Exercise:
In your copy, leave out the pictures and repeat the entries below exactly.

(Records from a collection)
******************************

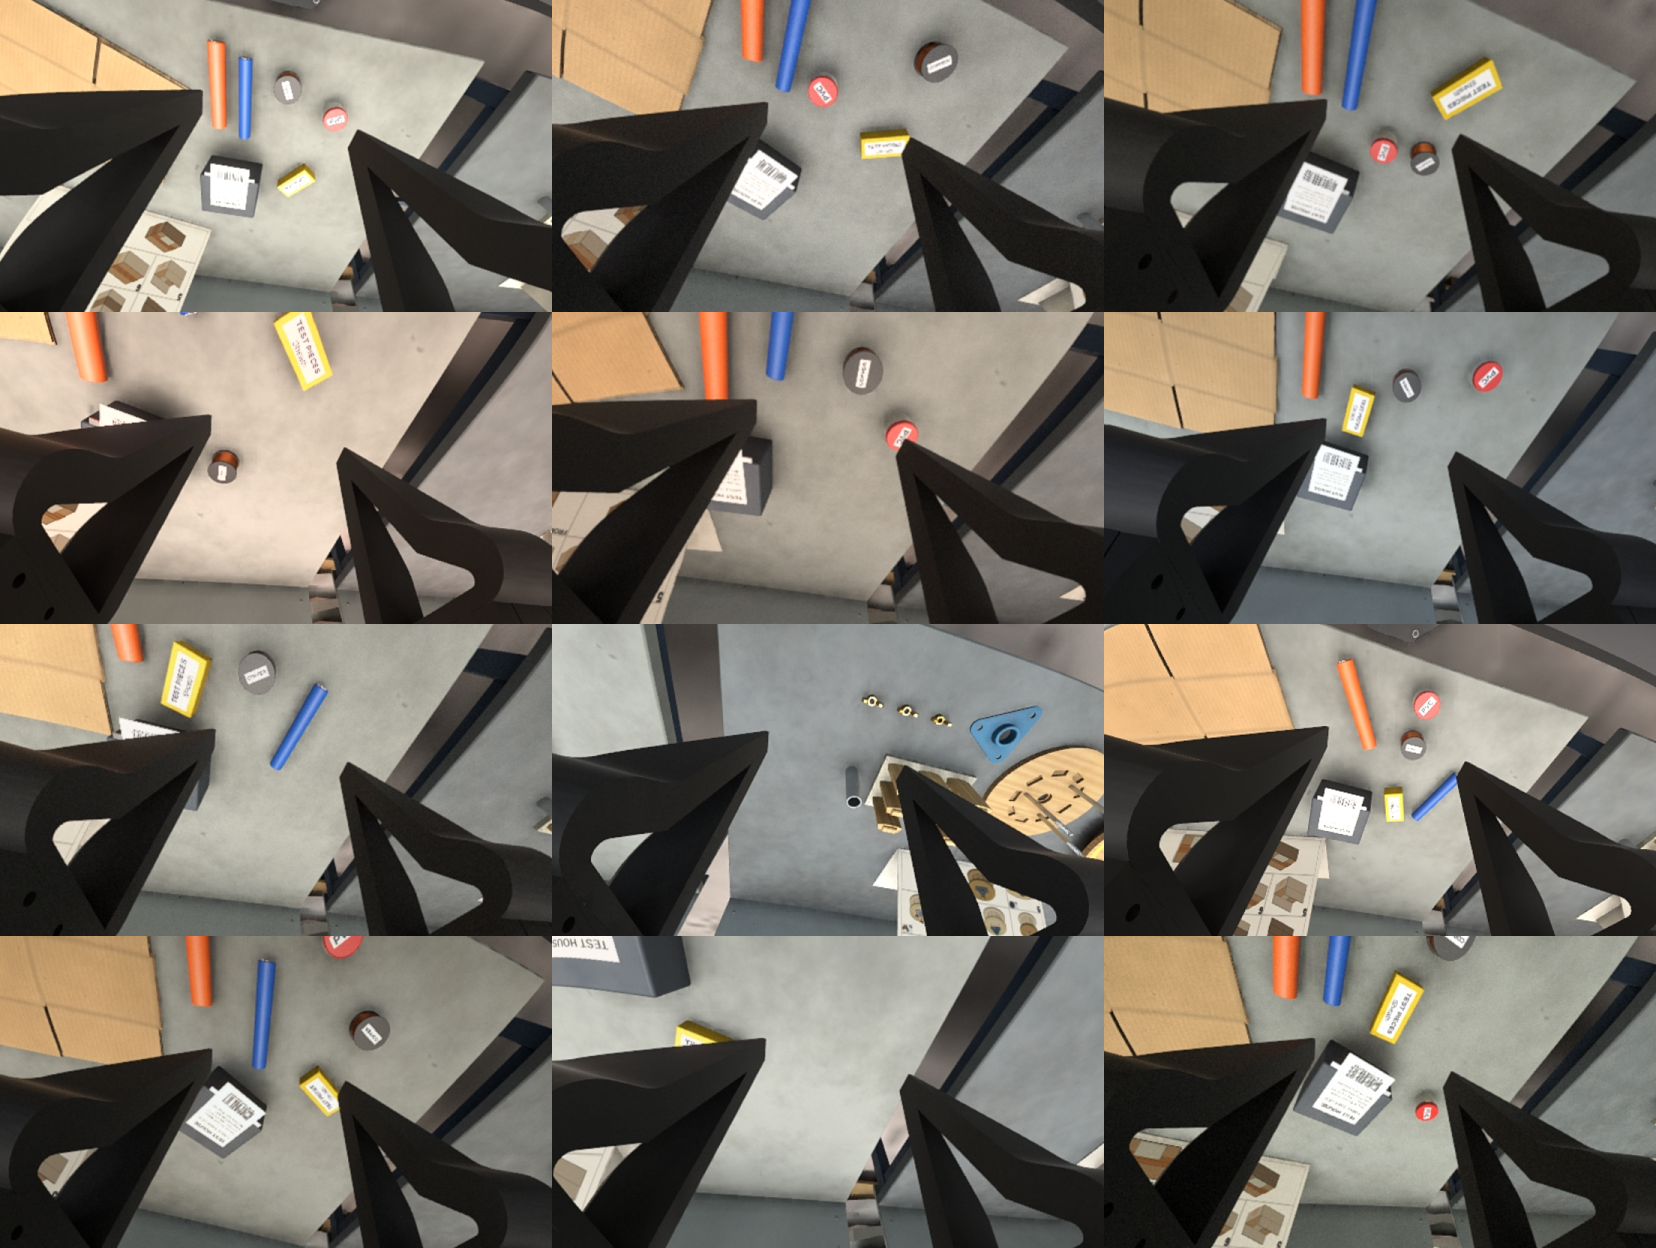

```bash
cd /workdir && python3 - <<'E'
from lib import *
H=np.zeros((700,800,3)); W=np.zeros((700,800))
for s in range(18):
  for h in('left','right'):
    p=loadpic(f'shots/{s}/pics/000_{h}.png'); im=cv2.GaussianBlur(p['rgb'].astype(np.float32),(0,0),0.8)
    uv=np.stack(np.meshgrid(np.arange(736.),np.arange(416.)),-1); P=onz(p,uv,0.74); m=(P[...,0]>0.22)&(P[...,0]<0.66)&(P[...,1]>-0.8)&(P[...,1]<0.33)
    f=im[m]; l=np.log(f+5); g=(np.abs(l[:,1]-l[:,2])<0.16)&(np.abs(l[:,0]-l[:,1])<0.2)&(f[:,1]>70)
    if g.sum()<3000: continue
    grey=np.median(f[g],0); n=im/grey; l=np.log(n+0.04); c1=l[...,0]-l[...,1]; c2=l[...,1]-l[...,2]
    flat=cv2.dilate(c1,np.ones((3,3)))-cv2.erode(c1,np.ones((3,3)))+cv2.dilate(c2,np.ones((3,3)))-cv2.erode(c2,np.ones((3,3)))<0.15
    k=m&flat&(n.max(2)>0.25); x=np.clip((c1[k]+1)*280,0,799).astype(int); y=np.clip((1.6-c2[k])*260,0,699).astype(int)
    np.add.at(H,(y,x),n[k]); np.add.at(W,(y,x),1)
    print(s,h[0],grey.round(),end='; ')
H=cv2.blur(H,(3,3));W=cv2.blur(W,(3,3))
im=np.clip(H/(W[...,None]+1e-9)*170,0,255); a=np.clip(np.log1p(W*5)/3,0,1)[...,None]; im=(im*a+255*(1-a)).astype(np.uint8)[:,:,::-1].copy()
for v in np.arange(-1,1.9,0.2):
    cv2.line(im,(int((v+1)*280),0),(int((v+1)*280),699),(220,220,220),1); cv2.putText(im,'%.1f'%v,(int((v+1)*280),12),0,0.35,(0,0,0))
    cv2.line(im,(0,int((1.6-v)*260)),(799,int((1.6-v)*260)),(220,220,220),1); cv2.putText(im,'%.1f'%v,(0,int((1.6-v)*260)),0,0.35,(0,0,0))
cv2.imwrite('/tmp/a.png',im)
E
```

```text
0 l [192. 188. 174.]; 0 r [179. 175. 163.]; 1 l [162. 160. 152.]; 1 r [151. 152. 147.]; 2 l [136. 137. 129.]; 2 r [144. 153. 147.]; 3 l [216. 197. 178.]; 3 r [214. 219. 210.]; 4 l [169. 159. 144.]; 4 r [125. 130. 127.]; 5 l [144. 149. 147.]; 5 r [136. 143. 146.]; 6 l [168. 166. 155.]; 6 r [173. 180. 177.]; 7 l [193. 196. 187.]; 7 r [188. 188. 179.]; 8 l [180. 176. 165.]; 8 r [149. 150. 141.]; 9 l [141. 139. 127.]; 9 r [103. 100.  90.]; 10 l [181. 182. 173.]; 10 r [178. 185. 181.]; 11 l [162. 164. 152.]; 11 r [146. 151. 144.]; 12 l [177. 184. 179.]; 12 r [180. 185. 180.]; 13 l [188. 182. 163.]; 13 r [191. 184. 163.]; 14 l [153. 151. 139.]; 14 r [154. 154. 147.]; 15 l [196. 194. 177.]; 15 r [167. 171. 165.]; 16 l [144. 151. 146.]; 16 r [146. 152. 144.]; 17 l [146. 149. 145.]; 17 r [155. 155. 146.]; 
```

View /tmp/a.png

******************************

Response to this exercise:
```bash
cd /workdir && python3 - <<'E'
from lib import *
H=np.zeros((700,800,3)); W=np.zeros((700,800))
for s in range(18):
  for h in('left','right'):
    p=loadpic(f'shots/{s}/pics/000_{h}.png'); im=cv2.GaussianBlur(p['rgb'].astype(np.float32),(0,0),0.8)
    uv=np.stack(np.meshgrid(np.arange(736.),np.arange(416.)),-1); P=onz(p,uv,0.74); m=(P[...,0]>0.22)&(P[...,0]<0.66)&(P[...,1]>-0.8)&(P[...,1]<0.33)
    f=im[m]; l=np.log(f+5); g=(np.abs(l[:,1]-l[:,2])<0.16)&(np.abs(l[:,0]-l[:,1])<0.2)&(f[:,1]>70)
    if g.sum()<3000: continue
    grey=np.median(f[g],0); n=im/grey; l=np.log(n+0.04); c1=l[...,0]-l[...,1]; c2=l[...,1]-l[...,2]
    flat=cv2.dilate(c1,np.ones((3,3)))-cv2.erode(c1,np.ones((3,3)))+cv2.dilate(c2,np.ones((3,3)))-cv2.erode(c2,np.ones((3,3)))<0.15
    k=m&flat&(n.max(2)>0.25); x=np.clip((c1[k]+1)*280,0,799).astype(int); y=np.clip((1.6-c2[k])*260,0,699).astype(int)
    np.add.at(H,(y,x),n[k]); np.add.at(W,(y,x),1)
    print(s,h[0],grey.round(),end='; ')
H=cv2.blur(H,(3,3));W=cv2.blur(W,(3,3))
im=np.clip(H/(W[...,None]+1e-9)*170,0,255); a=np.clip(np.log1p(W*5)/3,0,1)[...,None]; im=(im*a+255*(1-a)).astype(np.uint8)[:,:,::-1].copy()
for v in np.arange(-1,1.9,0.2):
    cv2.line(im,(int((v+1)*280),0),(int((v+1)*280),699),(220,220,220),1); cv2.putText(im,'%.1f'%v,(int((v+1)*280),12),0,0.35,(0,0,0))
    cv2.line(im,(0,int((1.6-v)*260)),(799,int((1.6-v)*260)),(220,220,220),1); cv2.putText(im,'%.1f'%v,(0,int((1.6-v)*260)),0,0.35,(0,0,0))
cv2.imwrite('/tmp/a.png',im)
E
```

```text
0 l [192. 188. 174.]; 0 r [179. 175. 163.]; 1 l [162. 160. 152.]; 1 r [151. 152. 147.]; 2 l [136. 137. 129.]; 2 r [144. 153. 147.]; 3 l [216. 197. 178.]; 3 r [214. 219. 210.]; 4 l [169. 159. 144.]; 4 r [125. 130. 127.]; 5 l [144. 149. 147.]; 5 r [136. 143. 146.]; 6 l [168. 166. 155.]; 6 r [173. 180. 177.]; 7 l [193. 196. 187.]; 7 r [188. 188. 179.]; 8 l [180. 176. 165.]; 8 r [149. 150. 141.]; 9 l [141. 139. 127.]; 9 r [103. 100.  90.]; 10 l [181. 182. 173.]; 10 r [178. 185. 181.]; 11 l [162. 164. 152.]; 11 r [146. 151. 144.]; 12 l [177. 184. 179.]; 12 r [180. 185. 180.]; 13 l [188. 182. 163.]; 13 r [191. 184. 163.]; 14 l [153. 151. 139.]; 14 r [154. 154. 147.]; 15 l [196. 194. 177.]; 15 r [167. 171. 165.]; 16 l [144. 151. 146.]; 16 r [146. 152. 144.]; 17 l [146. 149. 145.]; 17 r [155. 155. 146.]; 
```

View /tmp/a.png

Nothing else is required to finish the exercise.